The Voicing of Literature: the Water*Stone Readiing

Last night I attended a “reading” of works from the recent issue of Water*Stone, published by Hamline University’s MFA Program in Writing. Since I’m an occasional teacher in the overarching program called Graduate Liberal Studies, I have a stake in the journal’s success.

I’ve been attending literary readings for decades–yes, I admit it–it’s been this long. For perhaps the last four years, I’ve also been listening to books on disc every night while I stretch, soak my eyes, take vitamins, etc. It’s a great way to clear away the nags and spars of the day and encourage a rich flow of sleep. This experience has netted me two favorite readers: Nelson Runger and Flo Gibson.

Both these readers have what we’d call gravelly voices, voices with glints and many sharp edges. They do not run mellifluously (whew! lots of l’s) along, those honey-toned voices that eventually put you to sleep, as mead did the Greeks, mead being liquor made of honey. I’ll also add as two of my favorite literary voices, David McCullough, the author of wonderfully alert and energetic history books, and Toni Morrison, especially reading her book of all books, the novel Beloved. Unlike these two, most authors I’ve found do not make the best oral presenters of their work.
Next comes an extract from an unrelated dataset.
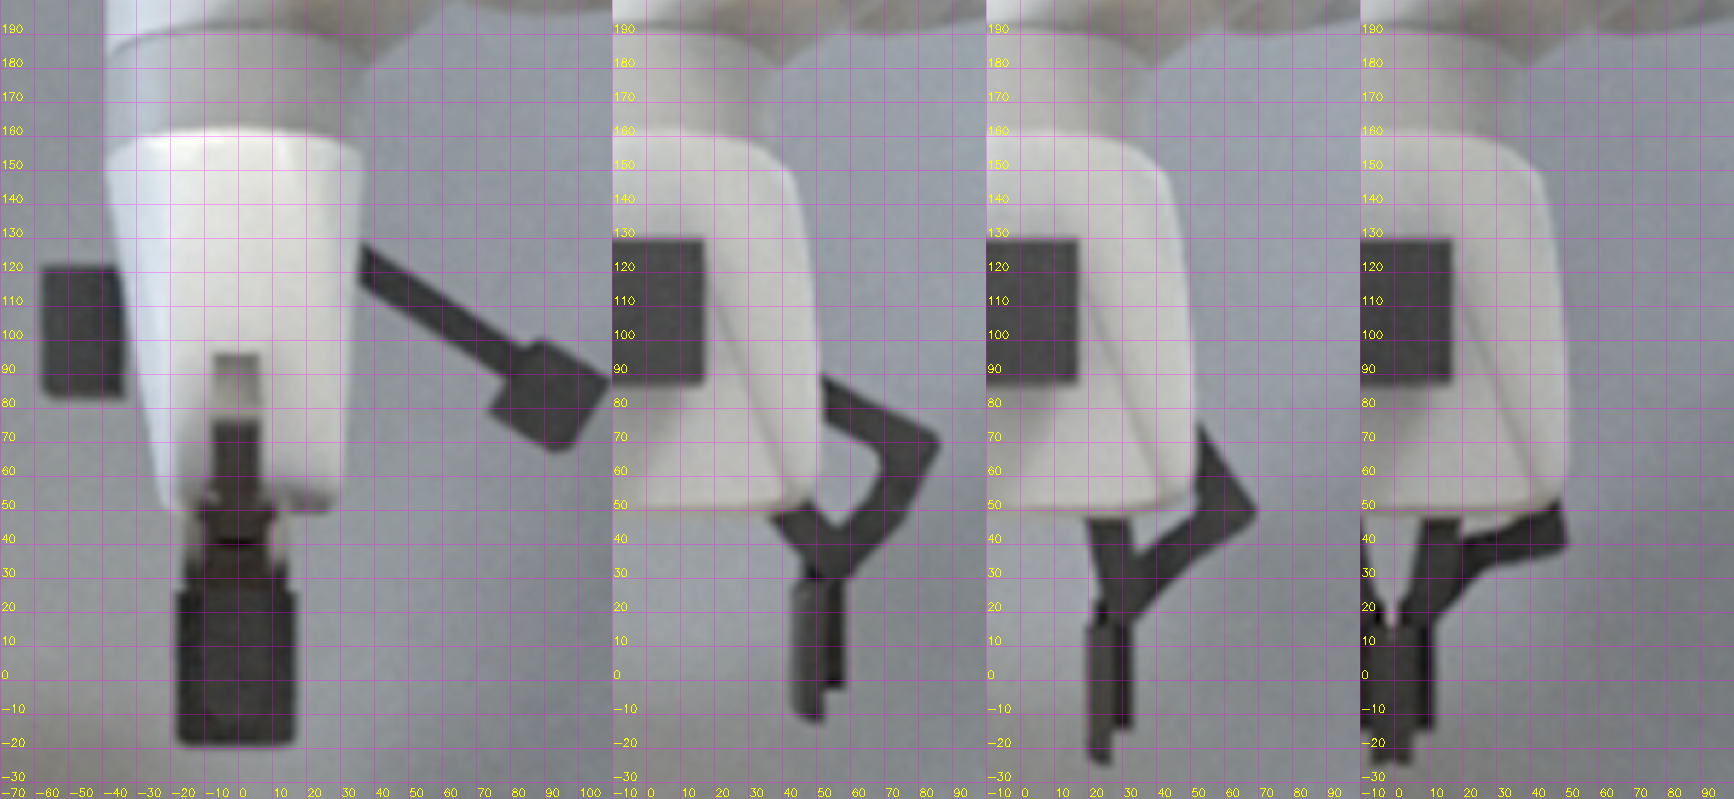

Recently I listened to Flo Gibson read Jane Austen’s Mansfield Park. Within the rather narrow range of the novel, set in Sir Bertram’s home and grounds, with one late incursion into poverty amid the seaside Portsmouth family of the novel’s main character Fanny Price, there are characters with widely divergent intelligences and experience. Sir Bertram has just returned from Antigua. Lady Bertram, the languid, voices her way through life with repetitive and quiet requests. Her sister, Mrs. Norris, could not be more sharp-tongued, opinionated, insistent on pre-eminence (though, of course, she doesn’t deserve it–she’s the splinter stuck in the novel’s side, constantly annoying and ultimately infected!) Fanny herself is quiet, submissive, yet her inner life is full of alarms, passions, and growing moral intelligence. Then there is Edmund, her slightly older cousin, Sir and Lady Bertram’s second son, who becomes Fanny’s champion in the family, her confidante, and at the very very end, her husband. Across this well-regulated family flashes the Crawfords, Mary and Henry–two delightful though spoiled orphans brought up by the unregenerate rake Admiral Crawford. These two bring London life and morals into the Northamptonshire community.

Flo Gibson renders the intricacies of Jane Austen’s small world to humorous perfection with her gravelly range–soft and subdued for Fanny and the same though flatter for Lady Bertram. Sharp-edged and noisy for Mrs. Norris, deeper and commanding for Sir Bertram, reflective and encouraging or worried for Edmund, then for Mary and Henry Craqford, a harder, brighter tone with slightly faster delivery. She also captures to perfection Fanny’s Portsmouth mother who whines and droops under the weight of her alcoholic husband’s inadequacies–also rendered with bluff believability. Though far from the range of Dickens’ Oliver Twist, which Flo Gibson also delivers with astonishing and varied accents, her version of Mansfield Park gives substance and the play of motion, light and shadow, along with the ever-increasing moral complication of the story. It’s a remarkable achievement.

Now back to the Water*Stone reading. There were some excellent voices. I’ll single out my friend Morgan Grace Willow for her presentation of her essay “Signs of the Time,” about a Minneapolis gang murder of a hapless young dear black man. With her long experience of signing for the deaf, Morgan has also created a clear vocal delivery which is easy to hear and helps the story develop its own momentum. We are sorry to have her stop. Many many of the poetry readers did not do justice to their work: their voices either too low or too fast or too wispy. Robert Bly, MInnesota’s first poet laureate, used to ask “Want to hear that again?” after just finishing reading a poem. Some of us used to groan because his first delivery was rich and maybe a bit too cadenced, but perfectly intelligible. I could have heard many of the Water*Stone poems a second, even a third time.

One of the prose readers, June Melby, had a bad throat and made the excellent decision to ask one of the editors to read for her. Her piece, “Take a Break for a Delicious Sno-Cone,” sent many of us in the audience into amused chuckles and murmurs. It was my husband’s favorite piece. Why? Because he could hear every word distinctly.